GSPAとUSCPA予備校のどちらを選ぶべきかは、目的によって変わります。
| 目的 | おすすめの選択肢 |
|---|---|
| USCPA試験に効率よく合格したい | USCPA予備校 |
| 受験資格や単位を確認したい | USCPA予備校 |
| 会計を大学院で体系的に学びたい | GSPA |
| 学位を取得したい | GSPA |
| 会計専門職として長期的に学びたい | GSPA |
| USCPA取得後の転職を考えたい | 転職エージェントへの相談 |
会計を大学院で深く学びたいなら、GSPAは選択肢になります。
一方で、USCPA試験合格を最優先するなら、USCPA予備校で学ぶ方が現実的です。
大事なのは、USCPAのために大学院へ行くのか、大学院で学びたいからGSPAへ行くのかを分けて考えることです。

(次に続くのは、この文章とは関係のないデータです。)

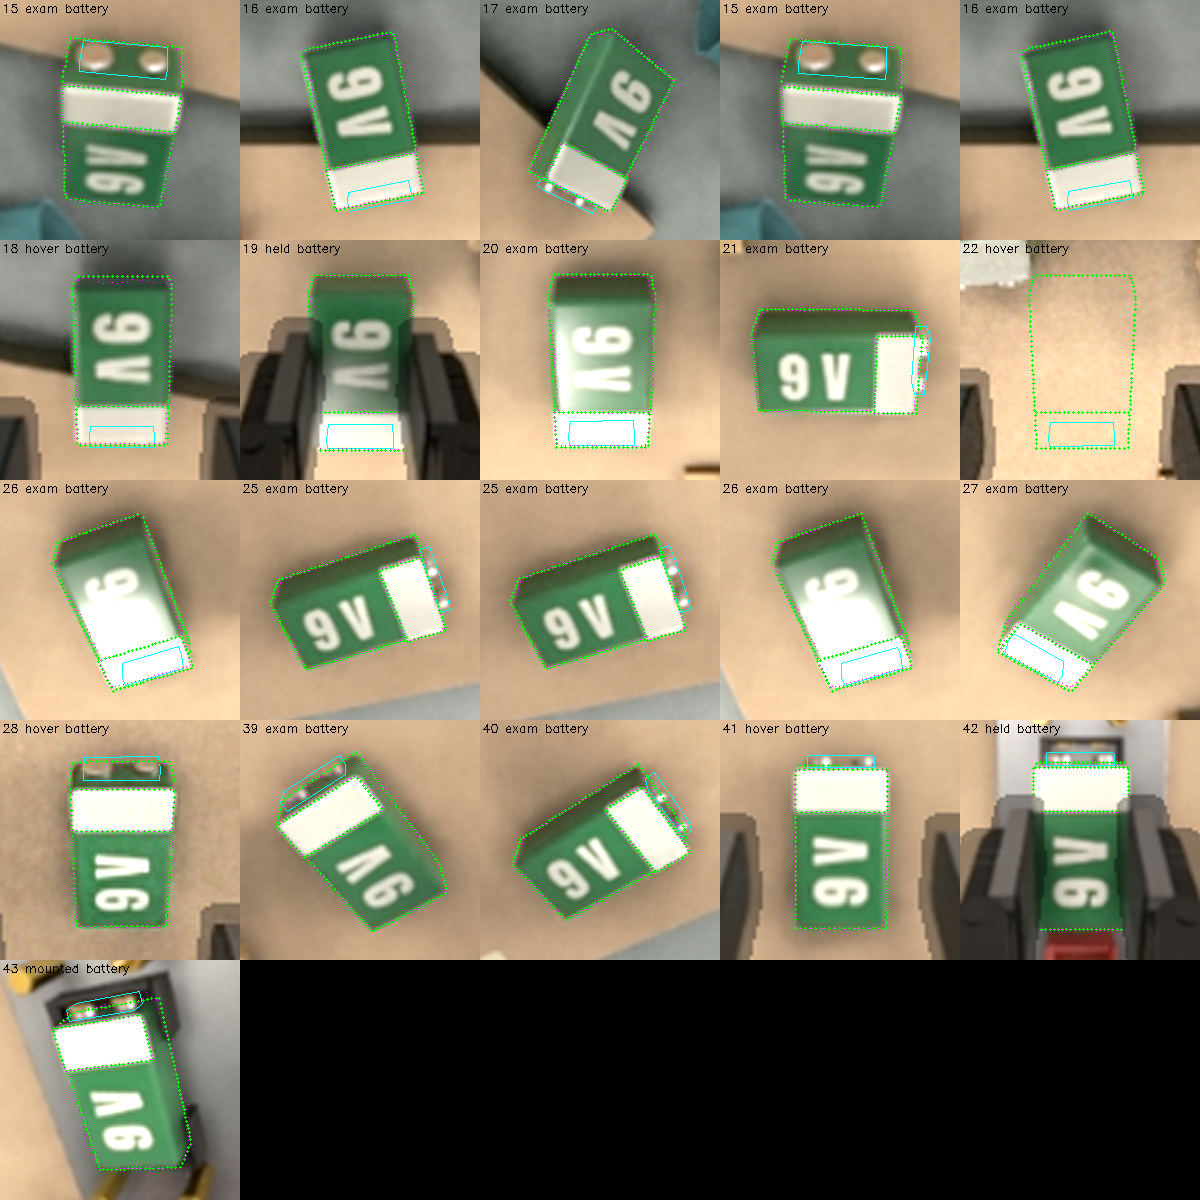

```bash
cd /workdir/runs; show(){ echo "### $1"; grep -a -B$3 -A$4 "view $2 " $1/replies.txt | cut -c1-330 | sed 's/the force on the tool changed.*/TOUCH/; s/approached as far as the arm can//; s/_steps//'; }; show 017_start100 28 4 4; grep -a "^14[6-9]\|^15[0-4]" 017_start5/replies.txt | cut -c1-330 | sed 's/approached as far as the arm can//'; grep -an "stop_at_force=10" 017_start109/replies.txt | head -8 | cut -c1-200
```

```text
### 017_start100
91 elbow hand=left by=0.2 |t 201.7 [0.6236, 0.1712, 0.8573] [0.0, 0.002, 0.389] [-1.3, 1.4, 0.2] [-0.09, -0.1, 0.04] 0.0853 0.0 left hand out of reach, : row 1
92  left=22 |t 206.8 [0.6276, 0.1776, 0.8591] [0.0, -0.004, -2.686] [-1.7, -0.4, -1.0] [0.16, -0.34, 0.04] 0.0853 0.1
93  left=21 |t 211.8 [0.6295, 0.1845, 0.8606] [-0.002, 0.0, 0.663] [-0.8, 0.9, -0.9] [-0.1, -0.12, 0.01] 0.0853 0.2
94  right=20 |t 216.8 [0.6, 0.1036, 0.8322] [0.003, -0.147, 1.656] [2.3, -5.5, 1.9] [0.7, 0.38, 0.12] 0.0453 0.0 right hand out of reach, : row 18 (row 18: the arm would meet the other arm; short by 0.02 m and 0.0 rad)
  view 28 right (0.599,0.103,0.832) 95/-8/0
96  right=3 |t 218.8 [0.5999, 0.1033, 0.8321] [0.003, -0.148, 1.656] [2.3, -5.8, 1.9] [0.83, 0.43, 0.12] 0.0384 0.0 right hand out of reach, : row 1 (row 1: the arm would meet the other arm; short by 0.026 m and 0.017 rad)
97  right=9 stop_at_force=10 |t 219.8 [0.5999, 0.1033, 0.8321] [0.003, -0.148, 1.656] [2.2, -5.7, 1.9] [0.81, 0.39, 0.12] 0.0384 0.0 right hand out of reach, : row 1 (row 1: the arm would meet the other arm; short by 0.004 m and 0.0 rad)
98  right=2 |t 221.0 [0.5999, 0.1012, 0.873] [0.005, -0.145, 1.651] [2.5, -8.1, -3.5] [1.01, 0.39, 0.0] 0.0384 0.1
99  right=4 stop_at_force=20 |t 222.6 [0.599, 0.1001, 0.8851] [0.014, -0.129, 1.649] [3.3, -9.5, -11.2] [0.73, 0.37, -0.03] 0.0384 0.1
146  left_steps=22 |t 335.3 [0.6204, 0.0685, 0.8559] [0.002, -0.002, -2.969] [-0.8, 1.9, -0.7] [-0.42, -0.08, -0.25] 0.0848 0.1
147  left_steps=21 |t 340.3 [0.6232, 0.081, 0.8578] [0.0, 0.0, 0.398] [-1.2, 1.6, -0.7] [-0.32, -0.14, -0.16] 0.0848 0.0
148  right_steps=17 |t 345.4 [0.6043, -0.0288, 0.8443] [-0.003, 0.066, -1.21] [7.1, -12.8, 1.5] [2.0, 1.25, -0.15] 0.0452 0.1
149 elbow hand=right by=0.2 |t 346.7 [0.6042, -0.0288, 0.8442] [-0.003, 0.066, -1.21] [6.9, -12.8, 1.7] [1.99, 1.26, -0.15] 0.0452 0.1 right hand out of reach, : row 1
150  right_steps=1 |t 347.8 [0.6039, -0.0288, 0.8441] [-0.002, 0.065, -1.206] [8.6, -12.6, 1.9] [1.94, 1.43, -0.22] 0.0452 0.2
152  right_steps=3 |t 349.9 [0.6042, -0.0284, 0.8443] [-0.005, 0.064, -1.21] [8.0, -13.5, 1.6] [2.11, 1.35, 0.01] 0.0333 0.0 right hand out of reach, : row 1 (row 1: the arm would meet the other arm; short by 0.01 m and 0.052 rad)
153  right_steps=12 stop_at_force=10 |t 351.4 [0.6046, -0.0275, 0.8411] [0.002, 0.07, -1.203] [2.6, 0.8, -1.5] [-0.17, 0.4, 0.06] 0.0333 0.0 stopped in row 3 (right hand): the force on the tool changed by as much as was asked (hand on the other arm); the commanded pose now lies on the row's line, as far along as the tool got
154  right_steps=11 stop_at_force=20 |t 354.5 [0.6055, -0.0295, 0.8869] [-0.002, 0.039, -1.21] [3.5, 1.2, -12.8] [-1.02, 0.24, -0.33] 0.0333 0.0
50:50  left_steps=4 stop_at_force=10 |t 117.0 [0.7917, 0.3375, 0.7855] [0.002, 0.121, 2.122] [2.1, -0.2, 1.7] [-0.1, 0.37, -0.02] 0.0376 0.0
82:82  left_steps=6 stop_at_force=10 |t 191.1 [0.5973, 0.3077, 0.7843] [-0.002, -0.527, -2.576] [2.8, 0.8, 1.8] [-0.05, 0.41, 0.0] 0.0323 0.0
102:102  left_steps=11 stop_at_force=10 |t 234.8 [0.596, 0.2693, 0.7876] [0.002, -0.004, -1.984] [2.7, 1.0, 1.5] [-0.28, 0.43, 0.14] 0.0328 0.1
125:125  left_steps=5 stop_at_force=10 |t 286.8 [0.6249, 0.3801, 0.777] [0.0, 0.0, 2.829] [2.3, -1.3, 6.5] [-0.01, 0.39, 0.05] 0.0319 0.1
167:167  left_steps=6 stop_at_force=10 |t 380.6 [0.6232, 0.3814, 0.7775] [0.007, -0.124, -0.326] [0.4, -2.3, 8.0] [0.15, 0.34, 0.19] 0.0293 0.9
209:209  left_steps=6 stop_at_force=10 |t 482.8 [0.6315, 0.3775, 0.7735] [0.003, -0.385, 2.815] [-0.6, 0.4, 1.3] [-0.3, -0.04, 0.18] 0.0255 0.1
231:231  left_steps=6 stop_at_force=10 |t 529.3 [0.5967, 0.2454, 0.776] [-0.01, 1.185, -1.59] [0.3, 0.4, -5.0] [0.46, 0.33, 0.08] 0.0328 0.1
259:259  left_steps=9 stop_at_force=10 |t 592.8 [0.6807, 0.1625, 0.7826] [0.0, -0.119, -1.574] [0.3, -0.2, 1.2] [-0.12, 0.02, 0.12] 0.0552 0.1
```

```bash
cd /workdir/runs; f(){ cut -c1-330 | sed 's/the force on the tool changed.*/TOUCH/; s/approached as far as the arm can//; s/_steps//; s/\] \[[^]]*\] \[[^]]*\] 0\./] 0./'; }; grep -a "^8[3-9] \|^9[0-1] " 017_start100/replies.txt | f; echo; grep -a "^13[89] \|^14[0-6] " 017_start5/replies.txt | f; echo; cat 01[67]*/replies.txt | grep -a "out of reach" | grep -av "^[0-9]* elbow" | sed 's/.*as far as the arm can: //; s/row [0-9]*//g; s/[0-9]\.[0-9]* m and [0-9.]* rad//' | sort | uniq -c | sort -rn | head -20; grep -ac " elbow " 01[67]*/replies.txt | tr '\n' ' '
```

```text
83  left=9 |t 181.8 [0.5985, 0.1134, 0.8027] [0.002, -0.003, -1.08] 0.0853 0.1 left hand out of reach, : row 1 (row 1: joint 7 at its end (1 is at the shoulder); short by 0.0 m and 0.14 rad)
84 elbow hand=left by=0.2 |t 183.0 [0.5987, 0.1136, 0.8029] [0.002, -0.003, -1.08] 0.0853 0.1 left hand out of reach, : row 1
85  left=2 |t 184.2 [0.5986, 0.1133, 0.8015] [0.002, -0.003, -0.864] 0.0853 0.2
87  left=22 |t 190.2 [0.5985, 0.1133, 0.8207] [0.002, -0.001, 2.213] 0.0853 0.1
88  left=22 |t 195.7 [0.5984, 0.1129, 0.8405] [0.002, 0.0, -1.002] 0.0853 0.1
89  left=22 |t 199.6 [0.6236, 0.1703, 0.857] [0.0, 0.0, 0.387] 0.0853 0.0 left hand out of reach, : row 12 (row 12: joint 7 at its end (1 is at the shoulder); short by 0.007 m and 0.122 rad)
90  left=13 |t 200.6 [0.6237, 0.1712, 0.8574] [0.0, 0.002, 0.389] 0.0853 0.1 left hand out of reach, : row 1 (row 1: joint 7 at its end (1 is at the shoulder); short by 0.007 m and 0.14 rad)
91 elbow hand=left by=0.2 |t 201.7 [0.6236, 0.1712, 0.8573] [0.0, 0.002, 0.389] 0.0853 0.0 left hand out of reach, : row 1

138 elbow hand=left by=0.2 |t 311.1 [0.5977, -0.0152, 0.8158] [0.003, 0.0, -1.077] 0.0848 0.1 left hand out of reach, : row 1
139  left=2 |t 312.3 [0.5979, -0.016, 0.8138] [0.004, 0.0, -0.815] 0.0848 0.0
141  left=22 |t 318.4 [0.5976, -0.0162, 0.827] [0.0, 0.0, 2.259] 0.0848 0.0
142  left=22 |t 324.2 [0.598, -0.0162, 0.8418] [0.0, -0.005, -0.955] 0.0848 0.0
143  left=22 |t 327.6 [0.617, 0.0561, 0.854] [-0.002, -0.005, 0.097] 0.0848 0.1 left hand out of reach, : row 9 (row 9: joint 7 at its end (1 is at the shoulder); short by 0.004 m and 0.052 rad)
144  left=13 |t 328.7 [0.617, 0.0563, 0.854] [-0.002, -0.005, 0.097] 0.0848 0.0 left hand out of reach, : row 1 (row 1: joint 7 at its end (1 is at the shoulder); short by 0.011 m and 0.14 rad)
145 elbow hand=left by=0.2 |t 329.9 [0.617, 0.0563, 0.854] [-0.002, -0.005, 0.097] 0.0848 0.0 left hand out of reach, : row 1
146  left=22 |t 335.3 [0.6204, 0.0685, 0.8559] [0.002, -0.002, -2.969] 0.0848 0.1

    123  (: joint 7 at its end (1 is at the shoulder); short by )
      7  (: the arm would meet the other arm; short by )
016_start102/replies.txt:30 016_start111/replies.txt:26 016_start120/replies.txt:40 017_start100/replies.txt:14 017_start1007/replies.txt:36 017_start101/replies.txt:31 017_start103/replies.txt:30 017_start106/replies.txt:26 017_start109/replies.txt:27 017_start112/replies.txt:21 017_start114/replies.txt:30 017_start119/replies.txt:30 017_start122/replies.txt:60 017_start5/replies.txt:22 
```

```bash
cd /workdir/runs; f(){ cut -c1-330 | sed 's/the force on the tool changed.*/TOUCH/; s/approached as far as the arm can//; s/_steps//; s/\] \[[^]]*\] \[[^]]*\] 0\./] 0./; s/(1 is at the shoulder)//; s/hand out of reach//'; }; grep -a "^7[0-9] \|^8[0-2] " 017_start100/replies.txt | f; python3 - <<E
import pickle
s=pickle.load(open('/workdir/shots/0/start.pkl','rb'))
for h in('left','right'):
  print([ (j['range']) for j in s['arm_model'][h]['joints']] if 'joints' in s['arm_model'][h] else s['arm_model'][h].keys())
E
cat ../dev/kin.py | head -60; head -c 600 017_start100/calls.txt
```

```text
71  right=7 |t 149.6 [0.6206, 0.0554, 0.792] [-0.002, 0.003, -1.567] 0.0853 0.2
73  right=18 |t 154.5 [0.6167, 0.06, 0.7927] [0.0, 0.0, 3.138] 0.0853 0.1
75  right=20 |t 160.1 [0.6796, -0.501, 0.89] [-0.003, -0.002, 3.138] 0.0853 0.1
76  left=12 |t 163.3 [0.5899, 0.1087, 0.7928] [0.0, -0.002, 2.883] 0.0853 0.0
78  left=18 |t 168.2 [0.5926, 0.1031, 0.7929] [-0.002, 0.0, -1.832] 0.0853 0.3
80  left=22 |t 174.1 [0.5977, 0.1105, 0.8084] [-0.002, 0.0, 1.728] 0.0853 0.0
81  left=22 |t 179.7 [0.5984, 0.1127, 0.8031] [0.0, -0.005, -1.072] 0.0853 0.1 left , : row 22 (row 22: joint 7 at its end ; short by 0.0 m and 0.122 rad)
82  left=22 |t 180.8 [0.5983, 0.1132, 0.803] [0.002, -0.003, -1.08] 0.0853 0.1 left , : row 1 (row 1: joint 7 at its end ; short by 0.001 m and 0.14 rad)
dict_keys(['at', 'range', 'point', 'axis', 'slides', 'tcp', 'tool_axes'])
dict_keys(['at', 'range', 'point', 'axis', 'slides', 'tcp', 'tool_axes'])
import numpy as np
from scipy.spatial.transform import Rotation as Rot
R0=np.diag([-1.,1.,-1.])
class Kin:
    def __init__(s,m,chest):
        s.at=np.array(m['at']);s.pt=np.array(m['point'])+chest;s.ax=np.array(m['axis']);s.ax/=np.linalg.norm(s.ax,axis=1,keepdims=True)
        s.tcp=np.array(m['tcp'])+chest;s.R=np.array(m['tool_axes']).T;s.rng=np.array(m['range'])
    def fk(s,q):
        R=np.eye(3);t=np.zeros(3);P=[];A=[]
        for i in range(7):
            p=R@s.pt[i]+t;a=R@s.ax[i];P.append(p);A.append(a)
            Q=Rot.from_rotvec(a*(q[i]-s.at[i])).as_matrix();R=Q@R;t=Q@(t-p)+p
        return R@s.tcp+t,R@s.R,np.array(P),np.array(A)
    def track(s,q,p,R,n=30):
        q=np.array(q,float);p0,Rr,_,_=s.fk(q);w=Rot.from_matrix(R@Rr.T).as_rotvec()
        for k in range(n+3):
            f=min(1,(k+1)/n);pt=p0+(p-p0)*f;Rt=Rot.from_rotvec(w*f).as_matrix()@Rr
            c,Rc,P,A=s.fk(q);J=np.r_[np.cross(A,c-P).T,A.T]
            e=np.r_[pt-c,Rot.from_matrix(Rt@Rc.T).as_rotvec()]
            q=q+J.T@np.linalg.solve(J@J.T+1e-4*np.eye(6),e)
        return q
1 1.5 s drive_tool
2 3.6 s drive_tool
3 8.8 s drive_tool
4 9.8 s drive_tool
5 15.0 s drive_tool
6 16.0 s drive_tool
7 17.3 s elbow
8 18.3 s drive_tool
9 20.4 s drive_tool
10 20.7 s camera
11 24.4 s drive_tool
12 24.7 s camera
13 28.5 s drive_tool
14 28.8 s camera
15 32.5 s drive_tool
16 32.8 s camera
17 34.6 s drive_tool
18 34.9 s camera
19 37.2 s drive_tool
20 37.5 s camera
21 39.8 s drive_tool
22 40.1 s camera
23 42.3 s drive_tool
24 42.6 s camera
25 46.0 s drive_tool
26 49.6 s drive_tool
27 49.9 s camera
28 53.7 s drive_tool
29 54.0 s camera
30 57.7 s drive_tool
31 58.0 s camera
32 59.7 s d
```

まとめ:GSPAは会計を深く学びたい人向け。USCPAだけが目的なら慎重に考えよう
青山学院大学大学院 会計プロフェッション研究科(GSPA)は、会計・監査・税務を大学院で体系的に学びたい人にとって、魅力的な選択肢です。
USCPA支援講座もあり、大学院で学びながらUSCPA試験対策を進めることもできます。
ただし、USCPA試験合格だけが目的なら、GSPAに進学する必要はありません。
大学院に通うには、学費も時間もかかります。USCPAに効率よく合格したいなら、まずはUSCPA予備校で受験資格・単位・学習スケジュールを確認する方が現実的です。
一方で、会計を深く学びたい人、学位を取得したい人、会計専門職として長期的に力をつけたい人には、GSPAは検討する価値があります。
USCPA試験合格を優先するのか、大学院で会計を深く学びたいのか。
この目的を分けて考えると、GSPAに進学すべきかどうか判断しやすくなります。